If you saw Will Ferrell taunt Norway in GM’s Super Bowl ad for electric vehicles, you already know that the Scandinavian country sells far more EVs per capita than the U.S. New stats show how far ahead they are than the rest of the world: In September, nine out of every ten new vehicles purchased in Norway were either electric or plug-in hybrids. Eight out of ten were fully electric.
In the U.S., EV sales are quickly climbing but still only make up around 5% of total sales. In the U.K., in September, electric and plug-in hybrid vehicles made up 21% of sales. In China, as of August, EVs made up 19% of sales.

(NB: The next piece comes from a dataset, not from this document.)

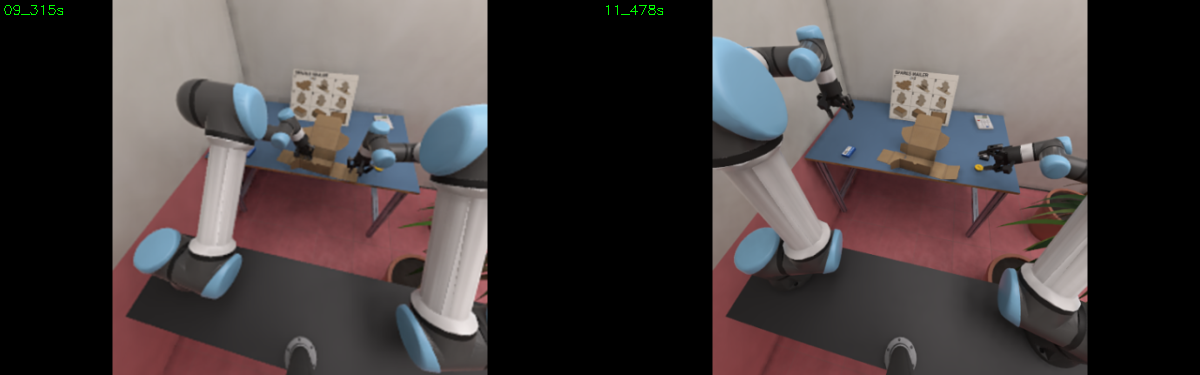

Norway’s a leader, in part, because it got an early start in adopting policy to support electric vehicles. In an odd bit of historical trivia, the Norwegian synth-pop band A-ha played a role, working with an environmental group to stage publicity stunts with electric cars in the 1980s. By 1990, the country passed a law exempting EVs from import taxes. Later, other laws followed that gave EVs more tax incentives—a pass from paying tolls on toll roads, free rides on ferries, access to bus lanes, and free city parking (which was later phased out).
The policies didn’t have much impact, initially, because there were still few electric cars available for sale. But that started to change after Tesla launched. The country also invested heavily in charging infrastructure, and by 2017, started a program to add at least two charging stations every 30 miles or so, on every major road in the country.
In 2012, electric and plug-in hybrid cars made up just 3% of new car sales in Norway. By 2019, that had jumped to 56%. Now, the country wants to get to 100% EV sales by 2025—and it might actually succeed. The Norwegian Automobile Federation recently reported that if past trends continue, it’s possible that the last fossil fuel-powered vehicle in Norway might be sold as soon as next year. To get on track for climate goals, the rest of the world will have to catch up. Under current policies, according to a new report from the U.S. Energy Information Administration, the U.S. won’t meet targets for reducing emissions from transportation.